Perhaps most significantly, AI is approaching the ability to write software independently. Current systems can reduce 20,000 lines of code to 300, with AI writing 90% accurately.

Nick pointed out that we're about two years away from AI writing 99.999% of code correctly. He added, "That means infinite software. Every idea becomes possible."

Marketing's Complete Transformation

Modern AI-driven marketing bears little resemblance to traditional approaches. In the past, marketers would create and test a single ad, target broad demographics, and wait months to gauge results. Today, thousands of ads are generated in real time, each personalized to individual viewers, with performance measured and ROI calculated instantly.

Leading insurance companies now use AI to:

  • Generate personalized ads instantly
  • Calculate each customer's lifetime value
  • Adjust spending daily based on AI recommendations
  • Guarantee positive ROI on advertising spend

"These companies don't have marketing budgets anymore," Nick revealed. "The AI decides spending every day."

Governance and Board Implications


Boards today face a profound transformation challenge, one that demands both vigilance and vision. On one hand, directors must ensure strong governance to prevent AI-related risks. On the other, they are expected to champion bold strategies that drive genuine transformation.

As Nick mentioned in our session, “You can’t just install AI and expect productivity gains. You have to rethink entire processes.”

That mindset shift was evident when he advised a mental health hospital whose executives asked how to make their operations more efficient with AI. He reframed the question entirely: “How can you use AI to deliver better mental health care at the lowest possible cost?”

For boards navigating this landscape, several principles stand out. Begin with low-risk use cases (such as internal training) before expanding to customer-facing applications.

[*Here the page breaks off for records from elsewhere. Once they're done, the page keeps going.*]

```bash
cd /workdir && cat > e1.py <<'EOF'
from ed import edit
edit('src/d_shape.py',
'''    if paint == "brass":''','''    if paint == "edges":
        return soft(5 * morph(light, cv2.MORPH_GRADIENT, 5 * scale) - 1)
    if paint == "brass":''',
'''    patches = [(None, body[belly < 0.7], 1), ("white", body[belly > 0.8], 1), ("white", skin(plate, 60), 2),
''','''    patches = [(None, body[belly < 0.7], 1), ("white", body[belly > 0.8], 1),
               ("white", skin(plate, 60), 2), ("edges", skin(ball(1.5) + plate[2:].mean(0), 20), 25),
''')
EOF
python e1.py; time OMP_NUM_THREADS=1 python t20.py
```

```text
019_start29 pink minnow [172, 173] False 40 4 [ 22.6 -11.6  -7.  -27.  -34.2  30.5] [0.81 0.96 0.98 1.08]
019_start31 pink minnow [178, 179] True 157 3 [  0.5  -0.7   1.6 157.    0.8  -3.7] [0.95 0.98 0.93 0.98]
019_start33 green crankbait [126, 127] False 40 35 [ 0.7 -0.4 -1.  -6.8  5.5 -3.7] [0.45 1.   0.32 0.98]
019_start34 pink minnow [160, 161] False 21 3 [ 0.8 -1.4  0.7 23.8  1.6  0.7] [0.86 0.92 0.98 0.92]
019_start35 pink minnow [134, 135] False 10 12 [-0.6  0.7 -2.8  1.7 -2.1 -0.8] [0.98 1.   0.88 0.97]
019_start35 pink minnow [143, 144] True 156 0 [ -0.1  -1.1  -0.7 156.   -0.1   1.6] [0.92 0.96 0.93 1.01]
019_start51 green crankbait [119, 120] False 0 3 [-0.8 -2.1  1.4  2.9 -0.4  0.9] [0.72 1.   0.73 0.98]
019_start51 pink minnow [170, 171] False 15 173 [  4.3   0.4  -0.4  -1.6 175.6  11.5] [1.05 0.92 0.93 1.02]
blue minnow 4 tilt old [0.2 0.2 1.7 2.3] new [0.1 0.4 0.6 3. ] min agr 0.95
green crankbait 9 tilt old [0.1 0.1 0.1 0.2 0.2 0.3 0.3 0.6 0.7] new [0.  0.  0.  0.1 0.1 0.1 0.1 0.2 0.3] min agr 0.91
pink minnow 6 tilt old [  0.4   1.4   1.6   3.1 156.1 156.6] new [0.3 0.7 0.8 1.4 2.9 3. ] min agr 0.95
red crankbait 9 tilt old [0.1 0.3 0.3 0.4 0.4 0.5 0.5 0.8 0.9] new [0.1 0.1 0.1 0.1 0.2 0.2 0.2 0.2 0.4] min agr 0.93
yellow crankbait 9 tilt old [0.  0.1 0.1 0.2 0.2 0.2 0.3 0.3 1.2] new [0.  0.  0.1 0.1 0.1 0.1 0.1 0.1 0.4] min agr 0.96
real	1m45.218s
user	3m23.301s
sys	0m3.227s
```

Maintain human oversight until AI systems demonstrate proven accuracy. Focus on transformation rather than mere optimization, reimagining processes instead of automating old ones.

And finally, plan for exponential change: envision a future where hallucinations are eliminated and software capabilities seem virtually limitless.

The Race You Can't Afford to Lose

The risk of doing nothing is the biggest risk. Companies seeing negative ROI today are building critical capabilities for tomorrow. Those waiting for perfect conditions will find themselves competing against organizations with years of AI experience when the technology reaches its inflection point.

The message is clear: The companies that master AI integration now, despite current limitations, will dominate when the technology delivers on its full promise. And based on current trajectories, that moment is closer than most realize.